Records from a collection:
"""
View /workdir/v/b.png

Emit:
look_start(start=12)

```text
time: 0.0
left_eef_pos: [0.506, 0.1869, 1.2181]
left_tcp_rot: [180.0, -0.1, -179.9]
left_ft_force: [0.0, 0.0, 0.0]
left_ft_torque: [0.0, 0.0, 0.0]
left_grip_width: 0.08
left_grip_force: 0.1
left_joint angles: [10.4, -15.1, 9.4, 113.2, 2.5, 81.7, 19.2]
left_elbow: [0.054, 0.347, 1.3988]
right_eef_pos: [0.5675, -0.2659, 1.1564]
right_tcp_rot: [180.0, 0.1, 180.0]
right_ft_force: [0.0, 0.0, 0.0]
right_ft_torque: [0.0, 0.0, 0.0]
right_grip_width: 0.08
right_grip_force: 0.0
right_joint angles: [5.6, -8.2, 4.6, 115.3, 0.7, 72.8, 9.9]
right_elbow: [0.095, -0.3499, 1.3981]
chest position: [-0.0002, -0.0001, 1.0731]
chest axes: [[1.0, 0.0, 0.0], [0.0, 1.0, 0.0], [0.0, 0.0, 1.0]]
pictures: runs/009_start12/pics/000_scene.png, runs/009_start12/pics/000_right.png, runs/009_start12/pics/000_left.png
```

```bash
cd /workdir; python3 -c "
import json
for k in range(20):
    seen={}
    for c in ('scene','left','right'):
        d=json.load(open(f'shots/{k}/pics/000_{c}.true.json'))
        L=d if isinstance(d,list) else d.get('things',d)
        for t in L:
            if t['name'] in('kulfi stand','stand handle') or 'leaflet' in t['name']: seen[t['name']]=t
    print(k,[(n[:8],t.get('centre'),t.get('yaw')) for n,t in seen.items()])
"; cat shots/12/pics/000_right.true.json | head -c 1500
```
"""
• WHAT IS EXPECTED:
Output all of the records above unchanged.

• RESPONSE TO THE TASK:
View /workdir/v/b.png

Emit:
look_start(start=12)

```text
time: 0.0
left_eef_pos: [0.506, 0.1869, 1.2181]
left_tcp_rot: [180.0, -0.1, -179.9]
left_ft_force: [0.0, 0.0, 0.0]
left_ft_torque: [0.0, 0.0, 0.0]
left_grip_width: 0.08
left_grip_force: 0.1
left_joint angles: [10.4, -15.1, 9.4, 113.2, 2.5, 81.7, 19.2]
left_elbow: [0.054, 0.347, 1.3988]
right_eef_pos: [0.5675, -0.2659, 1.1564]
right_tcp_rot: [180.0, 0.1, 180.0]
right_ft_force: [0.0, 0.0, 0.0]
right_ft_torque: [0.0, 0.0, 0.0]
right_grip_width: 0.08
right_grip_force: 0.0
right_joint angles: [5.6, -8.2, 4.6, 115.3, 0.7, 72.8, 9.9]
right_elbow: [0.095, -0.3499, 1.3981]
chest position: [-0.0002, -0.0001, 1.0731]
chest axes: [[1.0, 0.0, 0.0], [0.0, 1.0, 0.0], [0.0, 0.0, 1.0]]
pictures: runs/009_start12/pics/000_scene.png, runs/009_start12/pics/000_right.png, runs/009_start12/pics/000_left.png
```

```bash
cd /workdir; python3 -c "
import json
for k in range(20):
    seen={}
    for c in ('scene','left','right'):
        d=json.load(open(f'shots/{k}/pics/000_{c}.true.json'))
        L=d if isinstance(d,list) else d.get('things',d)
        for t in L:
            if t['name'] in('kulfi stand','stand handle') or 'leaflet' in t['name']: seen[t['name']]=t
    print(k,[(n[:8],t.get('centre'),t.get('yaw')) for n,t in seen.items()])
"; cat shots/12/pics/000_right.true.json | head -c 1500
```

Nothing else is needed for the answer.